By February 2002, the Tully outbreak had cost the industry over $4 million in additional treatment costs (de-leafing and spraying) in an attempt to eradicate this disease. Use of the PCR-based black Sigatoka diagnostic contributed $140 800 to this bill, however early diagnosis of the disease also enabled rapid introduction of a management strategy.

This early warning actually reduced the number of de-leafing and spraying treatments, and their associated costs, that would have been necessary had there been a delay in identifying this outbreak. Most importantly, under the circumstances of this outbreak, without this test it is doubtful whether an eradication campaign would have been feasible at all, and black Sigatoka would probably have been declared endemic by now.

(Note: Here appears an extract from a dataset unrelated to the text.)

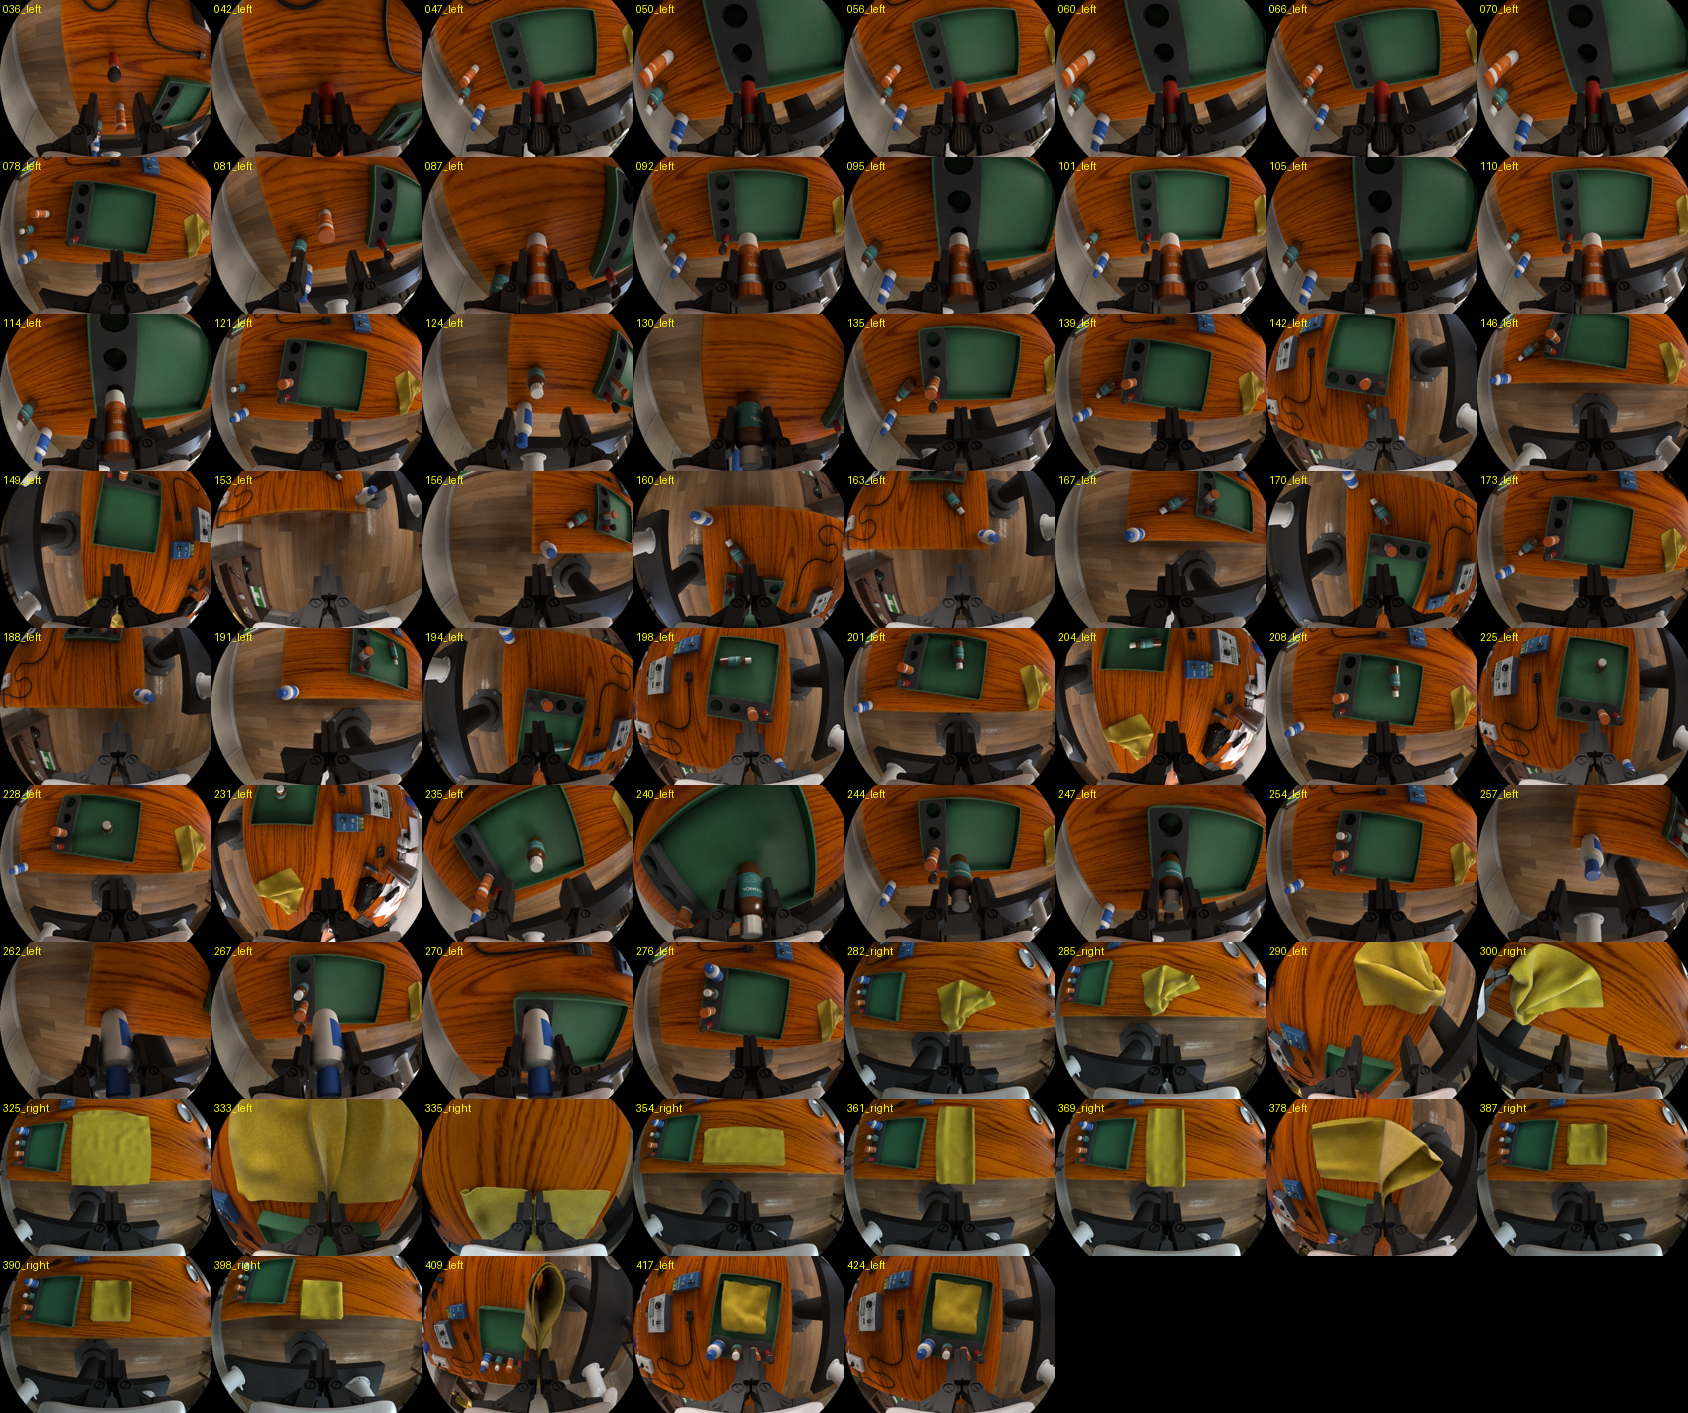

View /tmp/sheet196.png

If black Sigatoka becomes established in the Tully Valley, a future potential loss of 25% from an endemic outbreak would cost the region almost $22 million in lost production and control costs, and additional de-leafing and spraying treatments would become routine. The effects of agricultural chemicals in sensitive environmental areas are also a concern, and impacts on the industry at the farm gate will have flow-on effects, even though these impacts have not been calculated as part of this cost-benefit analysis.

Clearly, the fact that the NADN was in the process of transferring the black Sigatoka diagnostic to the DPIQ Centre for Tropical Agriculture during this outbreak was a major factor in minimising the potential economic damage of this disease to the banana industry.